Monday, October 1, 2012

Wordy Old Men on Boardwalk Empire: Season Three, Episode Three "Bone for Tuna"

In "Bone for Tuna," Nucky returns to Atlantic City to be confronted with his conscience and the responsibilities that come along with being king. He attempts to come to an agreement with Gyp Rosetti. Nelson Van Alden struggles to adapt to his life in Cicero and gets caught in a raid. Mickey Doyle spouts off and says he killed Manny Horvitz, which gets around to Harrow. Mickey somehow still lives at the end of the episode. Things are heating up in New York with Joe Massaria making a move on Lucky Luciano and Meyer Lansky. Margaret gets her way at the hospital and a pre-natal unit will be put in. Gyp reneges on his agreement, hating being wished good luck.

Old Man Duggan: Two episodes in the can and we're finally getting down to the internal (and to a degree external) emotional strife Nucky is experiencing that comes with the territory of having ascended to the throne. Terence Winter and scribe Chris Haddock waste little time in getting down to brass tacks. Haunted in his dreams at having to kill the boy he raised like a son. Haunted in his homelife at the consequences of having taken a queen. Haunted in business by trying to keep his kingdom in order. Those actions he took were not without their consequences. Is it good to be king?

Wrong.
Wordy Ginters: Mel Brooks was wrong? This casts History of the World: Part I in an entirely different light. Nucky has one foot on a nervous breakdown, and the other foot on a roller skate. The gnawing realization that his empire building has brought him riches, but no one to share it with, may get to him more than his guilt for killing Jimmy.

OMD: How long before Nucky walks into the confessional? He has to unburden his soul. It's either that or keep running to the side-action in the city, an endeavor wrought with its own pitfalls and stressors.

WG: Given his fragile state and Margaret's impressive manipulation skills, there is no limit to the hilarious shenanigans he could be manuevered into. Fuck confession. Selling "smoothness" shoulder to shoulder with Agent Van Alden Mueller is a real possibility. Or perhaps piloting a diving pony off a 30-foot platform into a baby pool, for a nickel-a-head down by the shore. He's vulnerable.

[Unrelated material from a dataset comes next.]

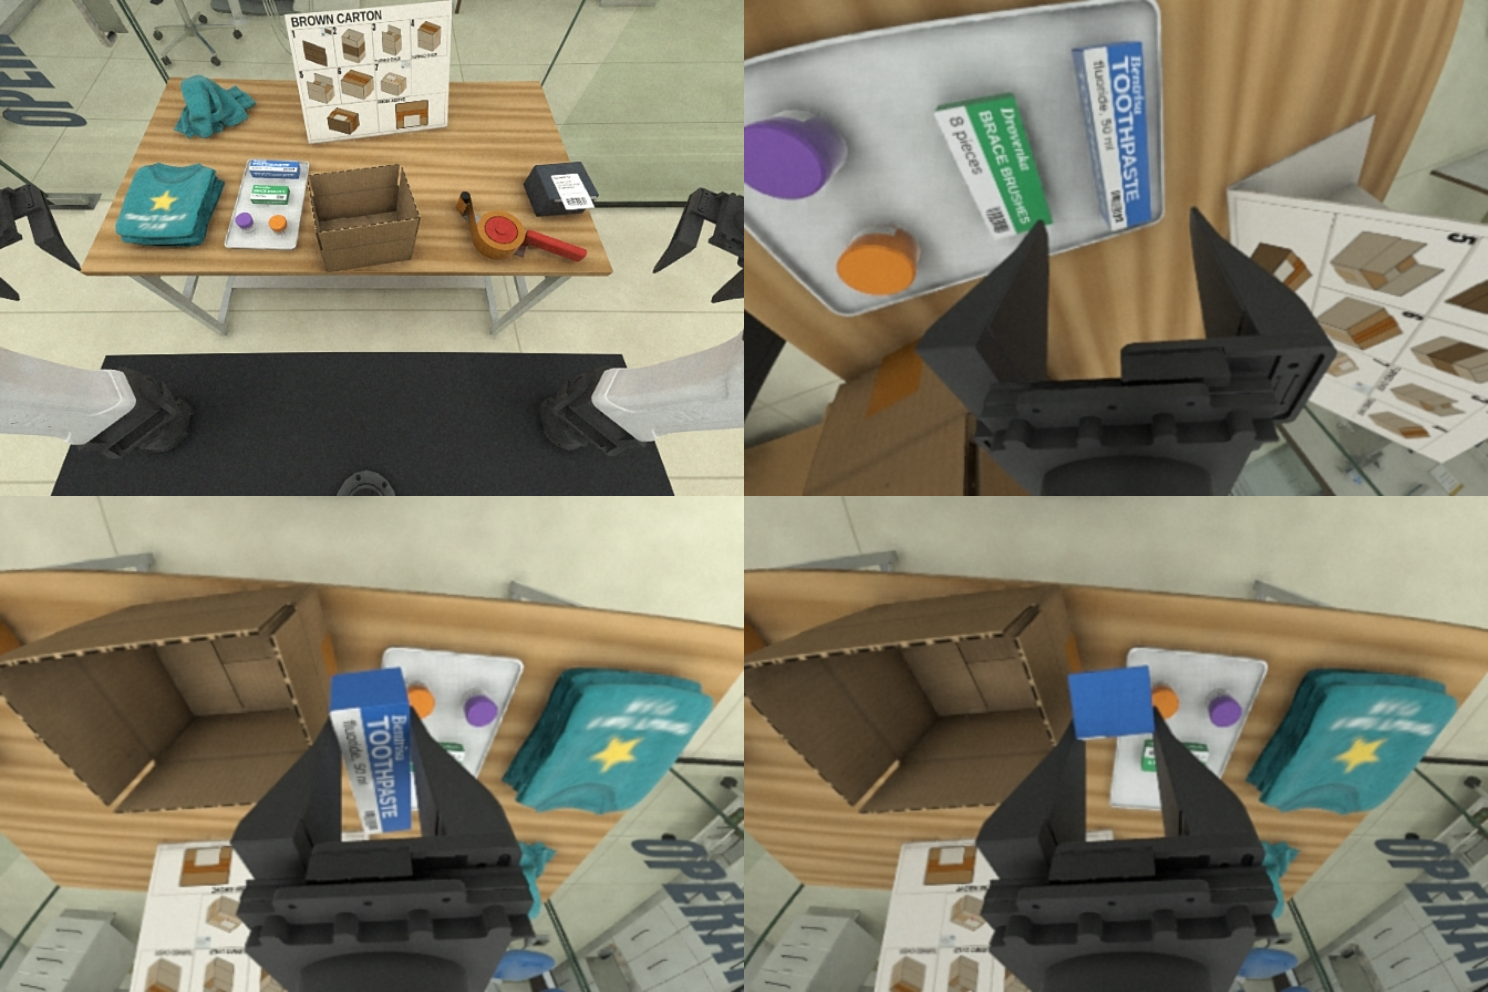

OMD: As I was watching Mickey Doyle taking credit for the murder of Manny Horvitz I thought this has to come back and bite him in the ass, right? Within fifteen minutes of screen time and no more than a couple hours of Boardwalk time, Harrow finds out Mickey is taking credit for the murder. Please [insert higher power you might subscribe to here] let Harrow off that putz. Of course, it didn't happen in "Bone for Tuna." That fucking shitbird has nine lives. I bet that dipshit ends up dying crossing the fucking street. Maybe by a trolley in Brooklyn.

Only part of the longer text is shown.